06 November 2011

Five minutes to change the world

Five minutes are definitely not enough to change the world, but five minutes were all it took for Paolo Benigno “Bam’’ Aquino IV to convince an august panel of global development and social entrepreneurial experts that his group could help improve the lives of many Filipino women.
Aquino, chairman of Micro Ventures Foundation, presented Hapinoy before Singapore National Committee for UN Women and MasterCard executives for the “Project Inspire: 5 Minutes to Change the World” competition. For successfully supporting 1,000 woman sari-sari owners through personal and business development, management systems, better pricing of goods, and additional revenue channels, Hapinoy won the grand prize and a US$25,000 Women’s Empowerment grant.

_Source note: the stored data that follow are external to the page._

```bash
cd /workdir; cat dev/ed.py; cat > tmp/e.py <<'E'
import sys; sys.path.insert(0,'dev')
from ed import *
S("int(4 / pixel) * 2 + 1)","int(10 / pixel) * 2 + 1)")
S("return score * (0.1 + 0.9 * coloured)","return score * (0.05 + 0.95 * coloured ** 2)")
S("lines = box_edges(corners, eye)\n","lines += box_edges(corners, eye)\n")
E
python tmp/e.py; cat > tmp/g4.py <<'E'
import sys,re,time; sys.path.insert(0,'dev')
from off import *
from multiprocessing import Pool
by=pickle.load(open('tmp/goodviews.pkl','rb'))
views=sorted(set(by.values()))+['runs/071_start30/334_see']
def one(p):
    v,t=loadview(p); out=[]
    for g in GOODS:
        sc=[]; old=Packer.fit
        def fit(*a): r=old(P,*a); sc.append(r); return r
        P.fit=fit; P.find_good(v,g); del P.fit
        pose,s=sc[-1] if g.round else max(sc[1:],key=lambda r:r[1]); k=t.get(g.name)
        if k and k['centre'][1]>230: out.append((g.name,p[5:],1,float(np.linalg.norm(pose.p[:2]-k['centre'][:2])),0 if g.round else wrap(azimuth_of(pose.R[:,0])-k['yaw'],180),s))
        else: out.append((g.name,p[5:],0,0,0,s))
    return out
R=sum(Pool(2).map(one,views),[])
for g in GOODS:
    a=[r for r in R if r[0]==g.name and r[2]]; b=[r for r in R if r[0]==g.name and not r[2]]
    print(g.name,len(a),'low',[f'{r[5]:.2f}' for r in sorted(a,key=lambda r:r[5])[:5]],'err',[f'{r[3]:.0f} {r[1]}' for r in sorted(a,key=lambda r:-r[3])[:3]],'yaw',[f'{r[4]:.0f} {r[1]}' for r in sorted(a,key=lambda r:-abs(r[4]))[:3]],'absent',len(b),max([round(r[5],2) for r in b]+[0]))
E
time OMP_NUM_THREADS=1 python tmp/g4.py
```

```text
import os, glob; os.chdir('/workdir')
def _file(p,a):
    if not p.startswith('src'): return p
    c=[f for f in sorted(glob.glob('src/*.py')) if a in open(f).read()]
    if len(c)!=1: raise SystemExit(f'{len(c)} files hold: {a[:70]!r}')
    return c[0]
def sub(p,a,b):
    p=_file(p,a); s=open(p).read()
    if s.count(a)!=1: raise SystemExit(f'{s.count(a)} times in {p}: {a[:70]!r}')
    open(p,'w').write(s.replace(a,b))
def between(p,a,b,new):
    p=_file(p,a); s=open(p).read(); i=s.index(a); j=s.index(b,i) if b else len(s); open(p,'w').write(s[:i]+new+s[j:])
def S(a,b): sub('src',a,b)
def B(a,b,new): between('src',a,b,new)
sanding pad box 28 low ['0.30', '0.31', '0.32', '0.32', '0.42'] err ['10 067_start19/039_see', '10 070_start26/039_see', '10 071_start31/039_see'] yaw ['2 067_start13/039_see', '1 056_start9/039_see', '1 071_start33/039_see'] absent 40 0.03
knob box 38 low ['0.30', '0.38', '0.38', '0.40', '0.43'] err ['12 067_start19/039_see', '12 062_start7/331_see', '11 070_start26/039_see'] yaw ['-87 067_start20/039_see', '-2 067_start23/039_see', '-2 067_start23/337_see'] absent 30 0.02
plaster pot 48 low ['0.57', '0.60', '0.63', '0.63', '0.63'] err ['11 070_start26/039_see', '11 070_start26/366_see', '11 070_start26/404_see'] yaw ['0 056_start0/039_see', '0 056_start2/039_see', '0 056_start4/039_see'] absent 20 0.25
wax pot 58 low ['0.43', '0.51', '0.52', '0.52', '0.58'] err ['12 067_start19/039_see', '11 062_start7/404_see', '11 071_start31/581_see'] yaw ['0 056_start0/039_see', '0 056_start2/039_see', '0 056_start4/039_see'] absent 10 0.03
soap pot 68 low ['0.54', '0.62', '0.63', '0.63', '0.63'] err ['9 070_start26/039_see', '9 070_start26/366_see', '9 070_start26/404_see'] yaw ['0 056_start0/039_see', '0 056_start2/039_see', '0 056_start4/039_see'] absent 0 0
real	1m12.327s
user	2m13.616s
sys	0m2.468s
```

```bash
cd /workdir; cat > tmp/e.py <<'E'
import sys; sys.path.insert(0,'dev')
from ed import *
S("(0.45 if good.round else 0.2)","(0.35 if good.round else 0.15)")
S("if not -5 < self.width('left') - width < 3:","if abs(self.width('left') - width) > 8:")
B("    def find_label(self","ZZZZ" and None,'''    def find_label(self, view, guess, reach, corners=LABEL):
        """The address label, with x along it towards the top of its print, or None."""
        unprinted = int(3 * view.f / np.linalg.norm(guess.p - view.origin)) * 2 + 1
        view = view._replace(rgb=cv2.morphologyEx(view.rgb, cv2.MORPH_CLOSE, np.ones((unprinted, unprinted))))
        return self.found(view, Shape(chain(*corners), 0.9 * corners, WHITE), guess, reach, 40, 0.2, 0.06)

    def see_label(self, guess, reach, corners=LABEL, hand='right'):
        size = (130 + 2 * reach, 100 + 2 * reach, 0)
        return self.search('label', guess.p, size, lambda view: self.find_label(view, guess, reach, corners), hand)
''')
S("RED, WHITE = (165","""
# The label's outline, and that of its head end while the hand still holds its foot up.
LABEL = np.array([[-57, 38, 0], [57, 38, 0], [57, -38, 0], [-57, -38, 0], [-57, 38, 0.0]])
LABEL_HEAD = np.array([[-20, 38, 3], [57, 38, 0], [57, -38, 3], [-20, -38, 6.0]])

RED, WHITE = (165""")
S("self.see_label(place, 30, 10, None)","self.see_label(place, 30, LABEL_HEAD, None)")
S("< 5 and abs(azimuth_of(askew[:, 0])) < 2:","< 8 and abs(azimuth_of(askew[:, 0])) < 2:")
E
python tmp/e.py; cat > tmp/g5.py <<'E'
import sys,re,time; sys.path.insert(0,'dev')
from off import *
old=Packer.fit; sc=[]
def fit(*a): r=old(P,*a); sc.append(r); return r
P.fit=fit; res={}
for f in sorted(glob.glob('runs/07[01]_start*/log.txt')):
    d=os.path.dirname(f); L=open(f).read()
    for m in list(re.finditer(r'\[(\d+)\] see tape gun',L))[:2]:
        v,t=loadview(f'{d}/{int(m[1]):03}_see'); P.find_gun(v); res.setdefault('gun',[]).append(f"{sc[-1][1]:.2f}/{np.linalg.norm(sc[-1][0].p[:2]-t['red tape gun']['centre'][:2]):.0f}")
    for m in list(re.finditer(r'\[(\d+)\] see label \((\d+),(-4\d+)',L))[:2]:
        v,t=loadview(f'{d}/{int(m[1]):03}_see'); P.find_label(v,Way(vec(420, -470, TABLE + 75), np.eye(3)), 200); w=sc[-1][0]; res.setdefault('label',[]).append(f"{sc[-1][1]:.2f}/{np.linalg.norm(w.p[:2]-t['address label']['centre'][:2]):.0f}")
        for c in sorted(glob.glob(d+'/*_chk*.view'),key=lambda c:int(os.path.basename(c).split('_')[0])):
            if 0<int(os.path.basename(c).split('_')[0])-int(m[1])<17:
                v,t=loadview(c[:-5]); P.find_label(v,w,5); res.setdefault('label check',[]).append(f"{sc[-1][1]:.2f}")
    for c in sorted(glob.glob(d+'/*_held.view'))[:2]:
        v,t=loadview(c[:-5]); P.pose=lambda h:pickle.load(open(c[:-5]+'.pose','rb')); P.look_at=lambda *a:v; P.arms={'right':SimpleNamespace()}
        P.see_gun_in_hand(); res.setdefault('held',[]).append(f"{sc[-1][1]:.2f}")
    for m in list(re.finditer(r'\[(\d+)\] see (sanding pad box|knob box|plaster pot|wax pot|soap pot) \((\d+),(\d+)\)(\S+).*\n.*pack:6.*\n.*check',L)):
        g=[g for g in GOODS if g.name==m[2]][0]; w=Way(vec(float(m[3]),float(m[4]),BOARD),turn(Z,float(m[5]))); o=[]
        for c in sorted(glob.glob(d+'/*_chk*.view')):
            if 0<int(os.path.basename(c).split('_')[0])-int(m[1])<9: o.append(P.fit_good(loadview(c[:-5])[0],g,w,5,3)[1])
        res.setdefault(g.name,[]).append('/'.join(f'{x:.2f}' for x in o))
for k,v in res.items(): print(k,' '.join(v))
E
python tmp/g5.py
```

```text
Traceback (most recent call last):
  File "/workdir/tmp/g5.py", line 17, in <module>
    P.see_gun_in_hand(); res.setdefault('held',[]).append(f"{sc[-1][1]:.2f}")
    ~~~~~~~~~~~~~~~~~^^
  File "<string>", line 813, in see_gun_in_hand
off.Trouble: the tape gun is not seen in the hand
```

A joint initiative by UN Women Singapore and MasterCard, Project Inspire was launched in March to commemorate the 100th year of International Women’s Day and to celebrate MasterCard’s 25th year in the region. About 450 youth teams worldwide submitted their life-changing ideas to empower women and girls across Asia/Pacific, Middle East and Africa in the form of five-minute pitch videos (or written proposals). The winning projects were judged on project sustainability, impact and long-term economic or social benefit to disadvantaged women and girls in Asia/Pacific, Middle East and Africa.
The judges also awarded a special grant of US$10,000 to Mark Cox, who represented his team from Thailand for the Best Financial Literacy/Livelihood proposal. Their project, ‘UPLift Initiative’, empowers Burmese women migrants living in landfills at the border of Thailand and Myanmar by building a women’s resource centre that provides financial literacy training and skills for income generation activities.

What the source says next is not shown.